“Fall down seven times. Get up eight times.”
New York City is dying – or, at least, so I've read in the newspapers. The New York Post claims that families are fleeing the Upper West Side because of hotels turned into homeless shelters, The New York Times reports that national retail chains are shuttering their Manhattan locations and Gov. Andrew Cuomo is fearful that Billionaire’s Row has permanently moved from West 57th Street to East Hampton – and along with it a large chunk of New York City’s tax base.
Like every longtime New Yorker, I've seen such claims of its imminent demise before. They weren't proven out then and they won't be this time. The question is not whether New York will ever come back, but when and how. The COVID-19 crisis can be shortened if the city and the state stay the course and adopt the right package of measures to effectively combat the virus through the fall and winter, get schools up and running and bring back residents and businesses sooner rather than later.
Like the mythical Phoenix that rises from the ashes, New York City will make a powerful comeback in the coming years and will once again prove to the naysayers that, to paraphrase Mark Twain, reports of our death are greatly exaggerated.
In just my lifetime, since the early 1960s, I have witnessed multiple crises that have challenged our great city: in 1968 the assassination of both New York Sen. Robert Kennedy and Martin Luther King Jr. in the same year that student protestors at Columbia University shocked the country by taking over school buildings; the fiscal crisis and rampant crime of the 1970s, epitomized by famous movies such as “Death Wish;" the crack epidemic and racist violence in Howard Beach in the 1980s; the first World Trade Center bombing and the Crown Heights riot in the 1990s; 9/11 and the Great Recession in the aughts; Hurricane Sandy, widening inequality and the tragic ascendancy of New York’s least favorite billionaire to the White House in the teens. Through it all, New York City has persevered. Abandonment, arson and blight have been supplanted by waves of new immigrants and the innovation and rebuilding that was needed to get New York back on track.

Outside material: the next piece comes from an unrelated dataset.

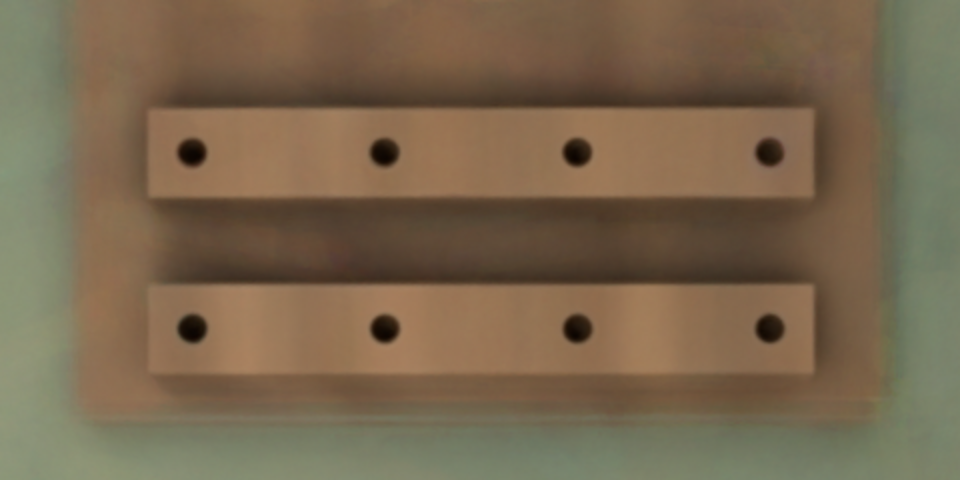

And in the first year of this new decade, New York is now very slowly emerging from our greatest challenges ever: a twin health and economic crisis with an overlay of frequent clashes between protesters and police over criminal justice reforms and the widening inequality that the COVID-19 crisis has exposed in an even harsher light.
These past six months have felt like a collective nightmare that we cannot just shrug off and move on — this multiple cascading of crises has brought our city to its proverbial knees: almost half a million New Yorkers have fled the city, the unemployment rate hovers at a mind-boggling 20 percent, small businesses and retailers are shuttering for good, the crime rate is shooting up for the first time in two decades and hundreds of thousands of our neighbors are facing eviction and food shortages that were unimaginable just a year ago.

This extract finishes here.